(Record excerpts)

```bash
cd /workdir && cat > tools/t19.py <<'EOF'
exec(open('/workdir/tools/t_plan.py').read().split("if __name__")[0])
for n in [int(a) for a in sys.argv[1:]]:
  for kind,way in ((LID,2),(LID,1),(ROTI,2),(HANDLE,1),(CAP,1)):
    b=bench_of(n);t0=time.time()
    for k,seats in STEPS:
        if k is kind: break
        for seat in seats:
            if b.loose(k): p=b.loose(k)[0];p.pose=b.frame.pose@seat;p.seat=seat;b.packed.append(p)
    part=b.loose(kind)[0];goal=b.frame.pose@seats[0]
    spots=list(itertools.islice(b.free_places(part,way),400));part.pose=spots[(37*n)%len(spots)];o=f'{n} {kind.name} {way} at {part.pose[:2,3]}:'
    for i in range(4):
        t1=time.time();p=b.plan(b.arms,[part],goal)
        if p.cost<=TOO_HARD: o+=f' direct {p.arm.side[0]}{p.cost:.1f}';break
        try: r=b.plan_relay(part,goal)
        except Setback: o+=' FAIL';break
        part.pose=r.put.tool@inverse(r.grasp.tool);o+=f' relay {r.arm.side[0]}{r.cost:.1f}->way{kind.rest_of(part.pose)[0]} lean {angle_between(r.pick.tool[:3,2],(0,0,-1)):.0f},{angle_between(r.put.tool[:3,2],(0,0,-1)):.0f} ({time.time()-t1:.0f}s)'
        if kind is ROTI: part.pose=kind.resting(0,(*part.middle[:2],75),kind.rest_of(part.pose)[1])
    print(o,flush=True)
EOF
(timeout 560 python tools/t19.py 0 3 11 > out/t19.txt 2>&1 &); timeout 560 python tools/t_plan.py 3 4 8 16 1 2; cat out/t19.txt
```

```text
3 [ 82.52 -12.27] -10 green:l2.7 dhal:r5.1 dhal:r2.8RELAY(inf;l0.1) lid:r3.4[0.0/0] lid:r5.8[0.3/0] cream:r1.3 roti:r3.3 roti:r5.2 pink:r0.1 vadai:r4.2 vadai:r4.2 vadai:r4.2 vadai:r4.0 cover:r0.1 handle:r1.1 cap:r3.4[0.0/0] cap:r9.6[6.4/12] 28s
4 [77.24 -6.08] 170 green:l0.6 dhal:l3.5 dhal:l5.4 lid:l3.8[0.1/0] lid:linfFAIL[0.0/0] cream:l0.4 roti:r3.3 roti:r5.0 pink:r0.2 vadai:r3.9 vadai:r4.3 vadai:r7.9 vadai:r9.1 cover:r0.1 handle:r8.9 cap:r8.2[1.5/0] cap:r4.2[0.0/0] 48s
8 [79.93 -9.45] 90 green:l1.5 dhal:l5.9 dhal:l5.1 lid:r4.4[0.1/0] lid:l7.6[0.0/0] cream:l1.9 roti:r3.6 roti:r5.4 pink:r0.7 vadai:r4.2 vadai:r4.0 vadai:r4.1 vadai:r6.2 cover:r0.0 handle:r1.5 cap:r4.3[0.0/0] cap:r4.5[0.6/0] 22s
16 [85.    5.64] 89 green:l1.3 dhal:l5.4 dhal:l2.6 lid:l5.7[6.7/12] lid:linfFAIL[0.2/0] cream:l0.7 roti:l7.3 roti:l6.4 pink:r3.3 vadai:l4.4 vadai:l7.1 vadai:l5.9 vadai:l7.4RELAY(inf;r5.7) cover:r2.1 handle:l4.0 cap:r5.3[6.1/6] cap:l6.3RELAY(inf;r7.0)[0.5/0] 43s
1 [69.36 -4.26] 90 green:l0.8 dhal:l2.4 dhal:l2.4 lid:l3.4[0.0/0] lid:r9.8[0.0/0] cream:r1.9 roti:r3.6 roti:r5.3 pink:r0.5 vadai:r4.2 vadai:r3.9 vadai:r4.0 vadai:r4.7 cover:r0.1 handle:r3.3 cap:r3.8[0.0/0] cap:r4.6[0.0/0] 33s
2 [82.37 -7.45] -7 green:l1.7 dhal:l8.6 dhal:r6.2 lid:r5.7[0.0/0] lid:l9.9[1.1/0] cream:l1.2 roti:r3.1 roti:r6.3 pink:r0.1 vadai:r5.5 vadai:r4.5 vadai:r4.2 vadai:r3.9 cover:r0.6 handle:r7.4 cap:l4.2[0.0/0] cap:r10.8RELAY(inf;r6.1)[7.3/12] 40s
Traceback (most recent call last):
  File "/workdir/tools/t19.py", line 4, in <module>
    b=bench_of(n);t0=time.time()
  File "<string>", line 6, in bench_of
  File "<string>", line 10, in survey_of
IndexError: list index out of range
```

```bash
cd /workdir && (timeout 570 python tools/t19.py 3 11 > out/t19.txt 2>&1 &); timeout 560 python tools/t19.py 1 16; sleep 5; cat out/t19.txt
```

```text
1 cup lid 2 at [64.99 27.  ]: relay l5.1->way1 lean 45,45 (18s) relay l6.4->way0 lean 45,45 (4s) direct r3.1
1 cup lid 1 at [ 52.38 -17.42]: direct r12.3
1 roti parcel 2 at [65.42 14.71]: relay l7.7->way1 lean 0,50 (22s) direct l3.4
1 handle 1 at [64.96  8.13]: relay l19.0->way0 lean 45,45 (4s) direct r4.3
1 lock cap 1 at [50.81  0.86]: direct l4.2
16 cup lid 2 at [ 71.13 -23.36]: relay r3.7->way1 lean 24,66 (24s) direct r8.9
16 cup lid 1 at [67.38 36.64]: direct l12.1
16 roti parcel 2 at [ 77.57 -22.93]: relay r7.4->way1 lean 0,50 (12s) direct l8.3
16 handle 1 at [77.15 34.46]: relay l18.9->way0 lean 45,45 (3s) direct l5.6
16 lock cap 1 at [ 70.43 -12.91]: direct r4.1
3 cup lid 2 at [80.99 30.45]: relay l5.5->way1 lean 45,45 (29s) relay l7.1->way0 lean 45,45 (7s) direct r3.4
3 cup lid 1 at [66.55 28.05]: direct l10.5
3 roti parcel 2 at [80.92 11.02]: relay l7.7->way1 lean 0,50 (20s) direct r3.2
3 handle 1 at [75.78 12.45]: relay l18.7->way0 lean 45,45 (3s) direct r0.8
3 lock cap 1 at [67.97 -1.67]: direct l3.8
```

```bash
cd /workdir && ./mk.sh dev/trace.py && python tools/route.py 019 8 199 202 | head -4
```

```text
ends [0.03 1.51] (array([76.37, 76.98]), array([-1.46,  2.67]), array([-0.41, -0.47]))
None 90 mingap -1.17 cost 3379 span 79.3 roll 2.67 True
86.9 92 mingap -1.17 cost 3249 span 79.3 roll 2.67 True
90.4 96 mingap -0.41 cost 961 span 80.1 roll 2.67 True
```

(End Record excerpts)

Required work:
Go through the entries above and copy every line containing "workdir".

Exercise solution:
cd /workdir && cat > tools/t19.py <<'EOF'
exec(open('/workdir/tools/t_plan.py').read().split("if __name__")[0])
  File "/workdir/tools/t19.py", line 4, in <module>
cd /workdir && (timeout 570 python tools/t19.py 3 11 > out/t19.txt 2>&1 &); timeout 560 python tools/t19.py 1 16; sleep 5; cat out/t19.txt
cd /workdir && ./mk.sh dev/trace.py && python tools/route.py 019 8 199 202 | head -4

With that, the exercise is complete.